Vers 19 heures, on apprend qu'Ingrao, prenant son tour à la Présidence, aurait imposé le vote par système électronique. Ce qui signifie qu'Ingrao a décidé d'interrompre le processus de participation de toute l'Assemblée et des parlementaires, qui devisaient sur l'habitude - qui n'est pas des meilleures -qui porte à voir, par exemple, Lotta Continua à quelques mètres des libéraux. Puis Pannella a rappelé que le règlement de la Chambre a été violé: au moment du vote, Monsieur Malagugini a pris la parole, en dénonçant la présence des parlementaires radicaux sur les sièges attribués au Pci. Lorsque Pannella a demandé la parole au même titre que Malagugini, Ingrao s'est opposé en invoquant le règlement.
» Nous leur avons fait remarquer que Malagugini avait parlé, a dit Pannella, mais Ingrao nous a répondu que Malagugini exposait un cas de nécessité. Ainsi, sans même nous écouter, il a décidé que nous autres nous n'étions pas un cas de nécessité .
Pannella a terminé en affirmant que le fait qu'Ingrao ait interrompu le processus de participation des députés était très grave. A l'Assemblée de Montecitorio ce n'est pas le "centralisme démocratique" qui doit régner, mais la tradition qui anime les parlementaires anglosaxons.
Mellini et Bonino sont intervenus également.
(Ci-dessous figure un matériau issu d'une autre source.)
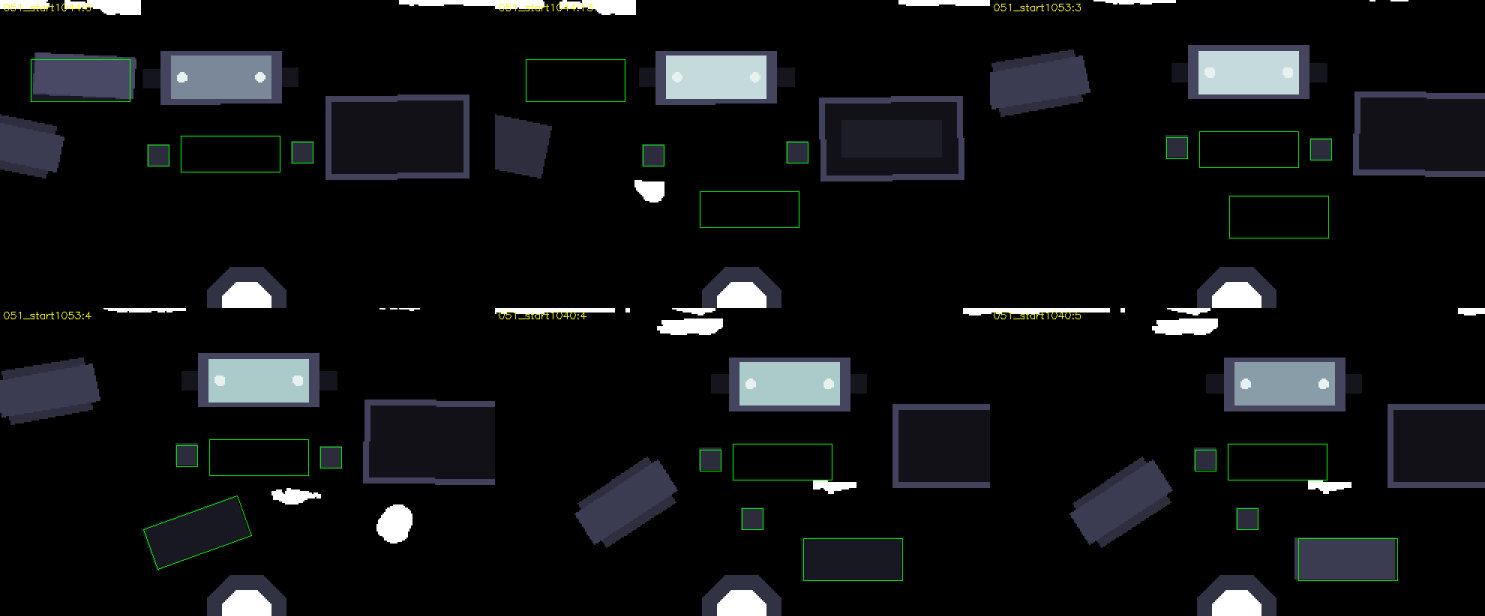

Le premier a fait remarquer que si en vertu de l'absurde théorie de l'usucapion et du caractère d'héritage que le Pci veut imposer, les autres groupes parlementaires se seraient comportés de la même manière, les radicaux auraient fini par se retrouver auprès du Msi, le seul parti qui a laissé des places libres. Emma Bonino a fait remarquer, quant à elle, que la coïncidence avec les élections était significative, lorsque le Pci arracha par la force au Parti Radical, le droit à la première place dans les listes électorales.
Les radicaux retourneront aux sièges situés à l'extrême gauche, attribués pour l'heure au Pci. C'est le Président Ingrao qui doit maintenant trouver des solutions.